Argentine : Huit jeunes joueurs en procès pour meurtre

Argentine : Huit jeunes joueurs en procès pour meurtre©Panoramic, Media365

Paul Rouget, Media365 : publié le mardi 03 janvier 2023 à 11h34

Trois ans après avoir roué mortellement de coups un adolescent à la sortie d'une boîte de nuit en Argentine, huit jeunes rugbymen sont jugés depuis lundi pour meurtre.



Le drame avait choqué l'Argentine. Au matin du 18 janvier 2020, une bagarre avait éclaté entre deux groupes de jeunes dans une boîte de nuit de Villa Gesell, une ville située à près de 400 kilomètres au sud-est de Buenos Aires. A l'extérieur de l'établissement, Fernando Baez (18 ans) avait été mortellement roué de coups au sol par des joueurs de rugby du club de Zarate selon l'accusation.

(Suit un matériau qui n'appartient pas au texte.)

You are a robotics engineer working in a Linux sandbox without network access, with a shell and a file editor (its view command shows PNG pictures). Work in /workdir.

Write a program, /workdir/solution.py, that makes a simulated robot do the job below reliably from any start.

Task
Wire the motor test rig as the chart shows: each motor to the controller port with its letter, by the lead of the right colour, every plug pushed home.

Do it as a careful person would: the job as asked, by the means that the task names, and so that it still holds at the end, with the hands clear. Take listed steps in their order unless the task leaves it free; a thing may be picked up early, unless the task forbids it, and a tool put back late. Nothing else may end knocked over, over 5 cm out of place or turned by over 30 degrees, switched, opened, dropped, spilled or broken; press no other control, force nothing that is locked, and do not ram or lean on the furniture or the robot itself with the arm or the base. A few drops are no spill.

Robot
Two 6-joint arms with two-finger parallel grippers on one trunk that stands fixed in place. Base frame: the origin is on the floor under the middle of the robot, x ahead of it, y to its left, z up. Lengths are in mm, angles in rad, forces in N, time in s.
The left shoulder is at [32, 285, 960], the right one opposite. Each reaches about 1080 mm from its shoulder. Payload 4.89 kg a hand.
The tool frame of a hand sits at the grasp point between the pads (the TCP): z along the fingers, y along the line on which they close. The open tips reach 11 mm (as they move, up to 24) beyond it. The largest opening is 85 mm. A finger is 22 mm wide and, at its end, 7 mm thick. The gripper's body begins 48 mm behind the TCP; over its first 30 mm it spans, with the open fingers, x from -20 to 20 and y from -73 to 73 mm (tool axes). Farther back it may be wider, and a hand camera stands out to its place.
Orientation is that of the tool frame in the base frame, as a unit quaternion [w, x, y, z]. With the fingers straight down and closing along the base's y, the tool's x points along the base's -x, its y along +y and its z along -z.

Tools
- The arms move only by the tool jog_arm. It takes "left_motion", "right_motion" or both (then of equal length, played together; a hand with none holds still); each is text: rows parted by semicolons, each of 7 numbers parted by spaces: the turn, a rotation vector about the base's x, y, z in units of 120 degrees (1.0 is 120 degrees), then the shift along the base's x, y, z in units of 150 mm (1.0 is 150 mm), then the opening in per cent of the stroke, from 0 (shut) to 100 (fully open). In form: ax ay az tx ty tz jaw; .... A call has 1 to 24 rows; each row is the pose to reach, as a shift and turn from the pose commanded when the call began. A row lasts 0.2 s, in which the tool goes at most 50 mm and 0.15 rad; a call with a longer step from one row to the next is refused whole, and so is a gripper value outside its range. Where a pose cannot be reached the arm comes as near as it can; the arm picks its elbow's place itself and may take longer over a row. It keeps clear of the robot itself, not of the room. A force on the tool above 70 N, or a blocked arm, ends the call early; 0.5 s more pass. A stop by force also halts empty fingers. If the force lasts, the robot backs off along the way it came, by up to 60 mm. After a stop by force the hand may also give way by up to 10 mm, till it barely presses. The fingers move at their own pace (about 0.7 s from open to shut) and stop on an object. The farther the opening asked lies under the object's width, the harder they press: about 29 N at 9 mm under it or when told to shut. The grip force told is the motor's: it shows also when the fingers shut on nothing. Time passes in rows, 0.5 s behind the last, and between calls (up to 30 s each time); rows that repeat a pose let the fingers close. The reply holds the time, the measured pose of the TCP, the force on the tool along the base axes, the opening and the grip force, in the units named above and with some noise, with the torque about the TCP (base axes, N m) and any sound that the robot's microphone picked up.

Et ces huit accusés, aujourd'hui âgés de 21 à 23 ans, sont jugés depuis lundi devant un tribunal de Dolores, une ville située entre Villa Gesell et la capitale argentine.

"Ils lui ont fracassé la tête"

"Je ne comprends pas, et je n'accepterai jamais, comment des garçons de l'âge de Fernando ont pu lui faire ça. Ils l'ont attaqué par derrière, ils l'ont jeté par terre, ils lui ont fracassé la tête..., a déclaré Graciela Sosa, la mère du défunt, aux juges du tribunal correctionnel. Mon fils a besoin de justice pour qu'il puisse reposer en paix et que nous puissions avoir un peu de paix dans nos âmes." "Ils ont pris la décision de tuer, et ils ont tué", a poursuivi Fernando Burlando, l'avocat de la famille. L'autopsie avait révélé que Fernando Baez, dont les amis ont également été molestés, est décédé d'un arrêt cardiaque causé par "de multiples blessures à la tête qui ont entraîné une hémorragie intracrânienne massive".


La scène avait été filmée par des caméras de surveillance et par des téléphones portables. Des vidéos sur lesquelles on pouvait voir les accusés frapper le jeune homme à terre, avant d'essayer d'enlever le sang de leurs mains à l'arrivée de la police. Les rugbymen se sont ensuite échangés des messages WhatsApp, qui ont été dévoilés par la presse, et dans lesquels ils se mettaient d'accord sur leurs alibis. Et si certains d'entre eux avaient proféré des insultes à caractère racial en frappant la victime, cette circonstance aggravante n'a pas été retenue.